California Moves Forward With Lawsuit Against Unlicensed Payday Advance Provider

By Desmond Carlisle
Payday Loan Writer

The California Department of Corporations announced it has settled administrative actions against Los Angeles resident Saverio Lanni for making more than 3,000 payday loans without a state license.

Operating under a fictitious business name, Check Exchange, Lanni violated the California Deferred Deposit Transaction Law by making payday loans during the period of January-August 2005. The bogus business operated through four stores, two of which were located in Hemet, and one each in Fontana and Lomita.

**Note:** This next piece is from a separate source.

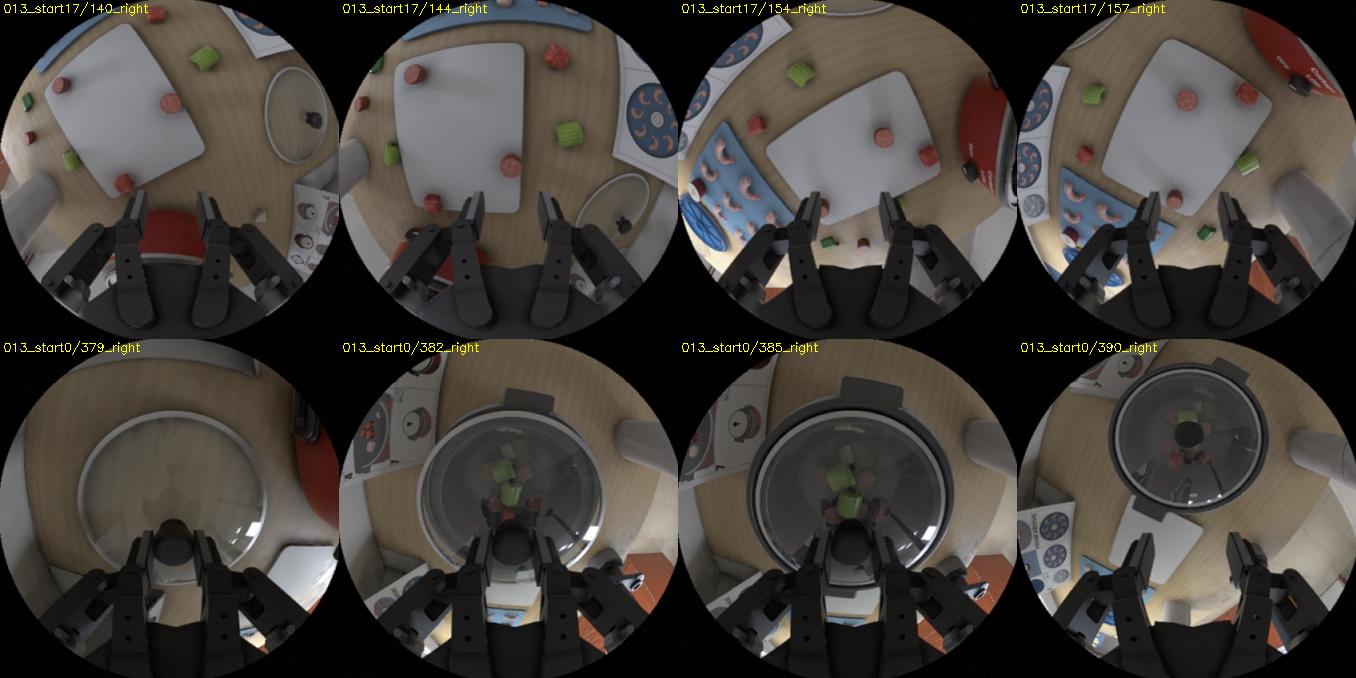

"Our department will vigorously pursue repeat violators who flagrantly refuse to abide by laws designed to protect consumers. There are dire consequences to their unlicensed activity," acting Corporations Commissioner Wayne Strumpfer said.

It gets worse for Lanni. In Check Exchange's license application to operate as a payday loan agency, he falsely claimed that he had never been subject to an enforcement action in California and had never had a business license revoked — both of which are blatantly untrue. In January 1980, the California Department of Real Estate revoked Lanni's license as a salesman.

As a result of the settlement, Lanni's pending applications for a license as a payday lender were denied. He agreed not to challenge the desist-and-refrain order previously imposed by the state agency, which also orders Lanni not to engage in any unlicensed payday loan activity.

Furthermore, the Department of Corporations has obtained a preliminary injunction against both Check Exchange and Lanni, an action that is still pending in Los Angeles Superior Court. That action seeks a permanent injunction against Check Exchange from operating a payday loan store without a license and also seeks to impose civil penalties.

It's good news for consumers in Southern California that the state has halted the activities of this unlicensed and facetious agency. When and if a consumer decides to obtain a payday loan, it should always be from a licensed provider.